We are providing the credit card dataset that we used for this project. The dataset contains values between 0 and 1. These are the credit card details that are converted into these values to keep the information confidential. Please download the credit card fraud detection machine learning code along with the dataset from the following link: Credit Card Fraud Detection Project

Steps to Implement Credit Card Fraud Detection

1. Here we are importing the Modules required during the project and reading our credit card dataset.

import pandas as pd

df=pd.read_csv('creditcard.csv')
df.head()

import numpy as np

2. Here we are classifying our model as successful and fraud transaction. As the number of successful transaction are much more than fraud transaction, so we are dropping some rows in successful transaction to make a balanced dataset.

success_trans = df[df.Class==0]
fraud_trans = df[df.Class==1]
 
success_trans.shape
legit = success_trans.sample(n=1000)

3. Here we are combining the dataset again to form a new dataset.

df = pd.concat([legit,fraud_trans],axis = 0)
df.shape

4. Here we are dividing the dataset into x and y where x contains the features and y contains the result.

X=df.drop("Class",axis=1)
y=df.Class

5. Here we are splitting the data into training and testing and creating the logistic regression and then training it using the training dataset. After that we are testing it on our test dataset.

from sklearn.model_selection import train_test_split
X_train,X_test,y_train,y_test=train_test_split(X,y,train_size=0.75)
 
from sklearn.linear_model import LogisticRegression
from sklearn.metrics import accuracy_score,confusion_matrix
log_class=LogisticRegression()
log_class.fit(X_train, y_train)
 
y_pred_lr=log_class.predict(X_test)

6. Here we are creating the confusion matrix corresponding to the predicted value in previous step and y_test. We are using seaborn to create the heapmap. After that, we are printing accuracy.

import seaborn as sns
import matplotlib.pyplot as plt 
cm=confusion_matrix(y_test,y_pred_lr)
conf_matrix=pd.DataFrame(data=cm,columns=['Predicted:0','Predicted:1'],index=['Actual:0','Actual:1'])
plt.figure(figsize = (8,5))
sns.heatmap(conf_matrix, annot=True,fmt='d',cmap="YlGnBu");
 
print(accuracy_score(y_test,y_pred_lr))

7. Here we are creating the SVM model and then we are training it using the training data and then predicting the result against test data.

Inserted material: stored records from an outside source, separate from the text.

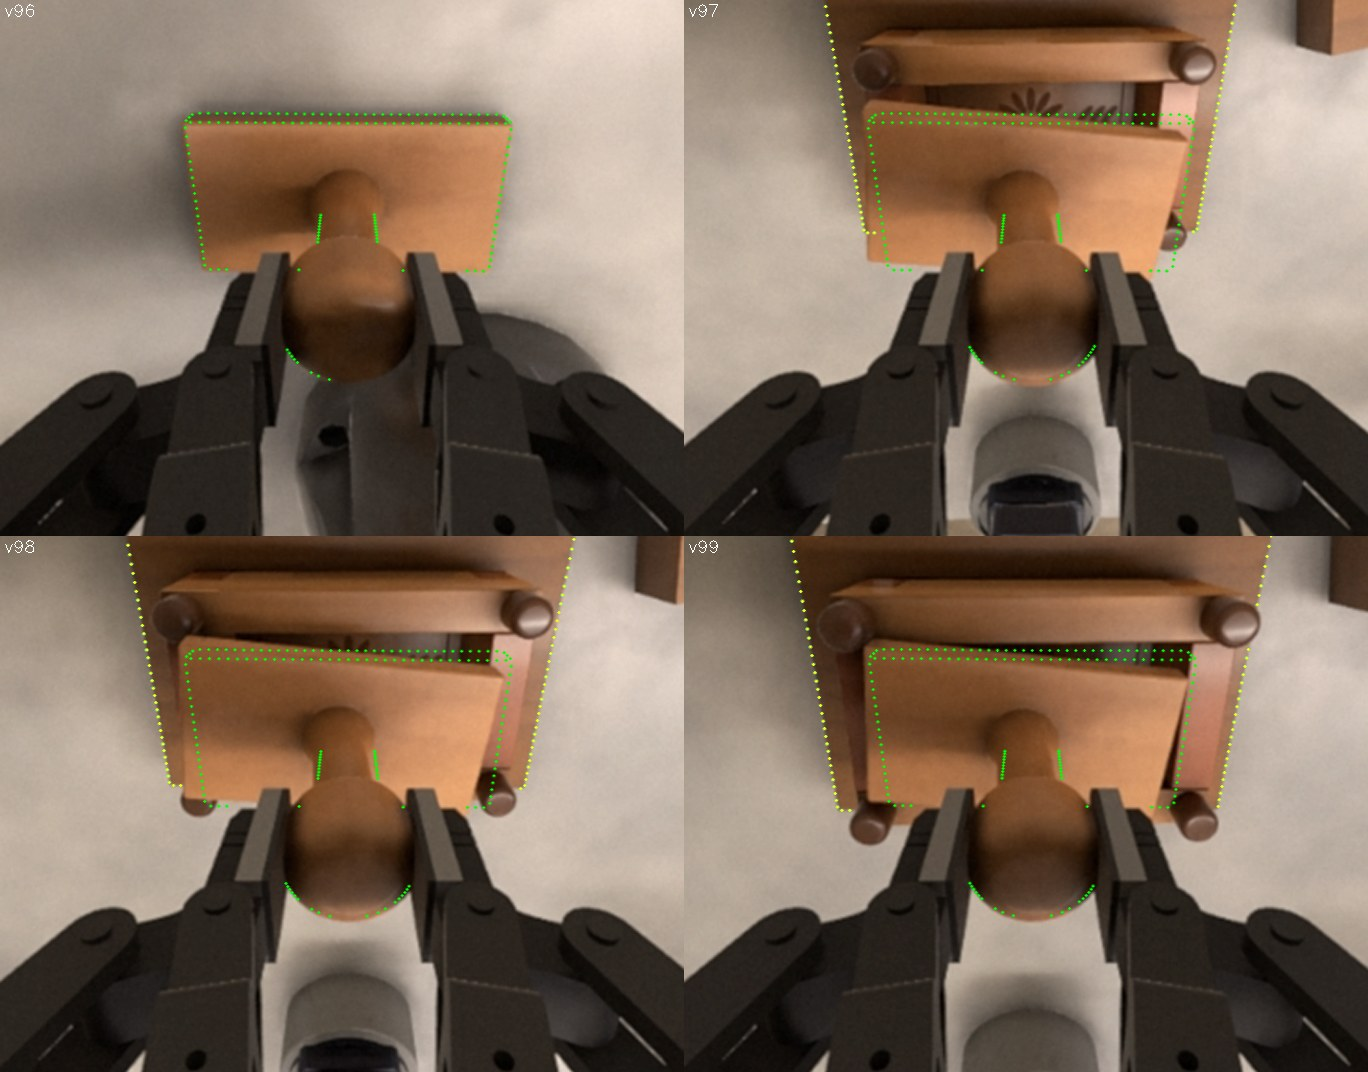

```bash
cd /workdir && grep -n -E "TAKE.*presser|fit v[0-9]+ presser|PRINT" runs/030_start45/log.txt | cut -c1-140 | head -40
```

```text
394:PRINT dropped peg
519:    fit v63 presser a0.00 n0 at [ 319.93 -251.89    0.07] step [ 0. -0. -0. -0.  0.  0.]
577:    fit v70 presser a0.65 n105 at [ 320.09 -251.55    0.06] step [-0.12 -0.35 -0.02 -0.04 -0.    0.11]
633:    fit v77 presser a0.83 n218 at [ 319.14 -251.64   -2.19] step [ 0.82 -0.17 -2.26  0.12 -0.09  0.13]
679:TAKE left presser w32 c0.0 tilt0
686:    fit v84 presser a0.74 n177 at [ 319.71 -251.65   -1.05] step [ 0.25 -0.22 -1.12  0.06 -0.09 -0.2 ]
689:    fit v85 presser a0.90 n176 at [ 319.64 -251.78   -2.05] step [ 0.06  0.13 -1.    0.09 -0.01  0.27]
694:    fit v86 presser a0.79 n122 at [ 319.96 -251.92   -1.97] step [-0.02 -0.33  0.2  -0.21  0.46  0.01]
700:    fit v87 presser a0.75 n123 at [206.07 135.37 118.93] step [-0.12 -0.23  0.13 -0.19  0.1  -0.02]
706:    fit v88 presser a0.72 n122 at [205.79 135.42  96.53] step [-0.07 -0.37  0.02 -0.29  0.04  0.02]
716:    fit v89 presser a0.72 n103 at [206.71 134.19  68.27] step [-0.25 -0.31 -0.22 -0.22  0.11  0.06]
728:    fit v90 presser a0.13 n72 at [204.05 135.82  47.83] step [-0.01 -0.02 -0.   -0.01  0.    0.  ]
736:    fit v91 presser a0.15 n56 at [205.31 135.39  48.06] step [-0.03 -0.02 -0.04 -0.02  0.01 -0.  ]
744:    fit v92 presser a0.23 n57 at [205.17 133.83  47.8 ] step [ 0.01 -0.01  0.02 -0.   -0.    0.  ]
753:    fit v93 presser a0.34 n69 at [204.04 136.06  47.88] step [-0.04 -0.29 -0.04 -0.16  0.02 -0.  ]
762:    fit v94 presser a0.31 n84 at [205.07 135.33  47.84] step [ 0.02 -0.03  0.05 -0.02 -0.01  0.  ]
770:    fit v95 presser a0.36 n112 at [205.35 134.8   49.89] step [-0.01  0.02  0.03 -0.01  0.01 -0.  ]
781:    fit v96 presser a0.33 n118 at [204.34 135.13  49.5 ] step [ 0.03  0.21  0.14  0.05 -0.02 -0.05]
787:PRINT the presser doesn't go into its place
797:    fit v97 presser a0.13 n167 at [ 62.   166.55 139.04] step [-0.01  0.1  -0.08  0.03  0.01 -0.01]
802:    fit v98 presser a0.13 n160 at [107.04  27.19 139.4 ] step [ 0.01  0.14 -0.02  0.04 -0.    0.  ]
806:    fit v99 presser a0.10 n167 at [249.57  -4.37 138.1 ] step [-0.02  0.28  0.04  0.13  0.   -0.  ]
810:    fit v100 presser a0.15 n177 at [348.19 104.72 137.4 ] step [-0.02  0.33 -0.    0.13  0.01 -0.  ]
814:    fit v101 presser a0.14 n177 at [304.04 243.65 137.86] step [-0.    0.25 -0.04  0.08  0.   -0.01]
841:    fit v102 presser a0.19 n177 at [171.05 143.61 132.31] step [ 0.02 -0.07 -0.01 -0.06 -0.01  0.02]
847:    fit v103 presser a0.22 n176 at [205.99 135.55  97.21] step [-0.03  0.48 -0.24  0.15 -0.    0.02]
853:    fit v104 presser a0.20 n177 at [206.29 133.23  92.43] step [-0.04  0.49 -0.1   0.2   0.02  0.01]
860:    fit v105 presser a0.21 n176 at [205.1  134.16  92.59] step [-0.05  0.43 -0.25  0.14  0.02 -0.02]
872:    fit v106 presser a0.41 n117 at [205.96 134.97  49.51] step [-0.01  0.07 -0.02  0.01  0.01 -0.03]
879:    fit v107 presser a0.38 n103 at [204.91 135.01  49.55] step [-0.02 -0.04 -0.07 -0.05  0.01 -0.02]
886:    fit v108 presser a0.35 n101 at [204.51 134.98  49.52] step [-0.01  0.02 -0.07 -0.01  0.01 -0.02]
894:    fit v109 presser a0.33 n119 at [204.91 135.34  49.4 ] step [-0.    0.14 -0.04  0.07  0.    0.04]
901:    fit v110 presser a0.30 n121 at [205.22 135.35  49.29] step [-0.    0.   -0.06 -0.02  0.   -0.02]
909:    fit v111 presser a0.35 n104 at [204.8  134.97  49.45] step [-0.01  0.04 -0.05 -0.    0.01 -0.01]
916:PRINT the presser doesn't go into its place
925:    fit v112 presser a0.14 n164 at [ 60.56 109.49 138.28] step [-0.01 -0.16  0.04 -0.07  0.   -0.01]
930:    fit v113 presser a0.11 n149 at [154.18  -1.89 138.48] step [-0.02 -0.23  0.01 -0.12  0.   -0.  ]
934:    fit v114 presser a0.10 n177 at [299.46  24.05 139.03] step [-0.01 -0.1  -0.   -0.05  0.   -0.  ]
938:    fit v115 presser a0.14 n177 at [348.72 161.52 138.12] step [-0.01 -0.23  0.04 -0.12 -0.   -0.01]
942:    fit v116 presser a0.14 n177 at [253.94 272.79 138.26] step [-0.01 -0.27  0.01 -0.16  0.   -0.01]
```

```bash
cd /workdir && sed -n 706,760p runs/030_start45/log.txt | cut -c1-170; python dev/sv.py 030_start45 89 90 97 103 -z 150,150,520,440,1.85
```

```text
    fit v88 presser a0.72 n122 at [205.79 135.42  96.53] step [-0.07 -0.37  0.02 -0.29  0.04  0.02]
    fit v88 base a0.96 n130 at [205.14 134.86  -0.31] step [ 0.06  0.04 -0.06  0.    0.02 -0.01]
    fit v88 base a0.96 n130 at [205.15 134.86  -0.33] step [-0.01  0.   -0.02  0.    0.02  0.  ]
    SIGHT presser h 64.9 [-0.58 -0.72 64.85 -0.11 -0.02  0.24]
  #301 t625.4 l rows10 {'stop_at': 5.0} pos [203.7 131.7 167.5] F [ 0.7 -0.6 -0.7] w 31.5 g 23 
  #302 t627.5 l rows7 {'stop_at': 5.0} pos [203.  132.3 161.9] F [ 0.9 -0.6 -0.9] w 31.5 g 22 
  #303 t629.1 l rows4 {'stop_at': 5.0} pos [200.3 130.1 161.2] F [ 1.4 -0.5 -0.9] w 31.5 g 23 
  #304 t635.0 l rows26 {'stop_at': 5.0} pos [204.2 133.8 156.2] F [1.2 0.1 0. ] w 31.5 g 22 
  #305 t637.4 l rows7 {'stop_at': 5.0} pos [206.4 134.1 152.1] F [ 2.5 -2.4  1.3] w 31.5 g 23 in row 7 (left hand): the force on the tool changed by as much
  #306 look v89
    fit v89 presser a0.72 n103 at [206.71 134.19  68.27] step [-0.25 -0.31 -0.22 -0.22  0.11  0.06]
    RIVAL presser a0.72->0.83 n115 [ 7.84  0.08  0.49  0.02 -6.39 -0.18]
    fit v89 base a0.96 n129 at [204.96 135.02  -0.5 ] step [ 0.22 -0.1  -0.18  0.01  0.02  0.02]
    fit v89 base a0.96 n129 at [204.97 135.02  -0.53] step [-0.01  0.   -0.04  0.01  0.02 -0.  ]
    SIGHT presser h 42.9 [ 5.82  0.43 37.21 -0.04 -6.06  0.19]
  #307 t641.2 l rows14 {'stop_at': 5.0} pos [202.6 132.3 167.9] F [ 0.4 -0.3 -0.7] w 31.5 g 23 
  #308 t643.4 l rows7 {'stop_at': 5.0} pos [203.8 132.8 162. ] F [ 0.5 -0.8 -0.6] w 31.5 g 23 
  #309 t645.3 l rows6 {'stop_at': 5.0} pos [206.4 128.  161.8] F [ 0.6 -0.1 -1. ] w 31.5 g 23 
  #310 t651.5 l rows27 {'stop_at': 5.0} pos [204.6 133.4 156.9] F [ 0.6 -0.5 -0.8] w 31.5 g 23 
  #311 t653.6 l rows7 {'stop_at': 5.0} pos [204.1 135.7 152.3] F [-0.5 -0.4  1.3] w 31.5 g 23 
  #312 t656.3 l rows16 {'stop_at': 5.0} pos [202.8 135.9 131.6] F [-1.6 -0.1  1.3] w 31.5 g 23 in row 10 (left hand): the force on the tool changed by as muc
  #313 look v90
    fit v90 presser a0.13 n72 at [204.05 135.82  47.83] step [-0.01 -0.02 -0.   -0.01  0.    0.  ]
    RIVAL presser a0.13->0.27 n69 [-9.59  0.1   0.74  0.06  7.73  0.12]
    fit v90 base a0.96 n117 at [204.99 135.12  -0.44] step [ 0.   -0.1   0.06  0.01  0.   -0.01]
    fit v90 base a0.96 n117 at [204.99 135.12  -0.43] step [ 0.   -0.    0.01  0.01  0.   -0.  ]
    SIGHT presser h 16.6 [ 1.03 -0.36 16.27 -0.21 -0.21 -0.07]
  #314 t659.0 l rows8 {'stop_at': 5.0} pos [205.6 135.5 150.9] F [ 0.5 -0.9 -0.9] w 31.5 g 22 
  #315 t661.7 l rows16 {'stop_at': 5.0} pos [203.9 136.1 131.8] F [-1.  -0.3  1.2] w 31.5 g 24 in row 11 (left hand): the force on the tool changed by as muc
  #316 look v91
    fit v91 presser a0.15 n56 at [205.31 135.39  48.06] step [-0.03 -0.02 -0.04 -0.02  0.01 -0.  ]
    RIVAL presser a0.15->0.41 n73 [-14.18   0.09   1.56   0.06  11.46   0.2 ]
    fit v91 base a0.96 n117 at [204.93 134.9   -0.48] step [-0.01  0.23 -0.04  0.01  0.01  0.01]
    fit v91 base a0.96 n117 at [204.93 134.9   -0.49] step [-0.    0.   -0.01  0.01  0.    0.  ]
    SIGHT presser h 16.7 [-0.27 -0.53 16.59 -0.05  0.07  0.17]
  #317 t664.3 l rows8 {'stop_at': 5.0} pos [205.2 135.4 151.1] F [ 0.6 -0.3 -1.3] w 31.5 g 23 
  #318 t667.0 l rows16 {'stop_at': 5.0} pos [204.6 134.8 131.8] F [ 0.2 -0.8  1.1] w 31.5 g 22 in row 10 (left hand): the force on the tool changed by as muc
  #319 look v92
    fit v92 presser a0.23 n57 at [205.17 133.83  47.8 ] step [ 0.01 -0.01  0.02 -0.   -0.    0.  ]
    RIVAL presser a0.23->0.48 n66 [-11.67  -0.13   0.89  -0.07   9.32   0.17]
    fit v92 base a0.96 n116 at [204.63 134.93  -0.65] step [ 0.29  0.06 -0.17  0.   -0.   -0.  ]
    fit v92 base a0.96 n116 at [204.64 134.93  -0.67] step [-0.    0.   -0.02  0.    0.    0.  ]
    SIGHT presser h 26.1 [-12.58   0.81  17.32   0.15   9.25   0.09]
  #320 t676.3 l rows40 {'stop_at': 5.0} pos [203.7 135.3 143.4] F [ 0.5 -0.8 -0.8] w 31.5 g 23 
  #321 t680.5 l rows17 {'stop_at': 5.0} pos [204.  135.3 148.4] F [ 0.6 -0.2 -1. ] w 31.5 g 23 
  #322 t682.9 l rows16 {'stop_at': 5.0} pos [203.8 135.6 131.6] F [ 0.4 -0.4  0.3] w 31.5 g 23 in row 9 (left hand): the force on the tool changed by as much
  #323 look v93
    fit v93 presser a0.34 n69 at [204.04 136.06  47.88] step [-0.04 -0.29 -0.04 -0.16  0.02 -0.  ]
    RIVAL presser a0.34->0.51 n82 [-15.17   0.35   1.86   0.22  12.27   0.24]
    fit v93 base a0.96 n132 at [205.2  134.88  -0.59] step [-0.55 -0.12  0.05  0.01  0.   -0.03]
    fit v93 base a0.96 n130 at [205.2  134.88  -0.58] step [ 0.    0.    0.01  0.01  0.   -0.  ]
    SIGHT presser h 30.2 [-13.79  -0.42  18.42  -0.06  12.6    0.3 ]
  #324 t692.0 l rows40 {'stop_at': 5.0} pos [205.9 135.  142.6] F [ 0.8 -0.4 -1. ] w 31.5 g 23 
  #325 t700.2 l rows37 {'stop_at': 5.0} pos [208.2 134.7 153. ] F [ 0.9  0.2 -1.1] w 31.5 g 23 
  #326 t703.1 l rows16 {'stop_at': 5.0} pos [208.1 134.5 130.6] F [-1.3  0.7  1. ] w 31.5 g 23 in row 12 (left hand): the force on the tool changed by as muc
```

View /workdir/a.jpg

from sklearn.pipeline import make_pipeline
from sklearn.preprocessing import StandardScaler
from sklearn.svm import SVC
clf = make_pipeline(StandardScaler(), SVC(gamma='auto'))
clf.fit(X_train, y_train)
 
y_pred_svm=clf.predict(X_test)

8. Here we are again creating the confusion matrix for predicted data against y_test.

import seaborn as sns
import matplotlib.pyplot as plt 
cm=confusion_matrix(y_test,y_pred_svm)
conf_matrix=pd.DataFrame(data=cm,columns=['Predicted:0','Predicted:1'],index=['Actual:0','Actual:1'])
plt.figure(figsize = (8,5))

sns.heatmap(conf_matrix, annot=True,fmt='d',cmap="YlGnBu");

9. Here we are printing the accuracy for svm classifier.

print(accuracy_score(y_test,y_pred_svm))

Summary

In this Machine Learning project, we built a credit card fraud detection system. We built this system using the logistic regression and the SVM classifier also and then we compared the accuracy of both algorithms. We found that logistic regression works better for this project. We hope you have learned something new in this project.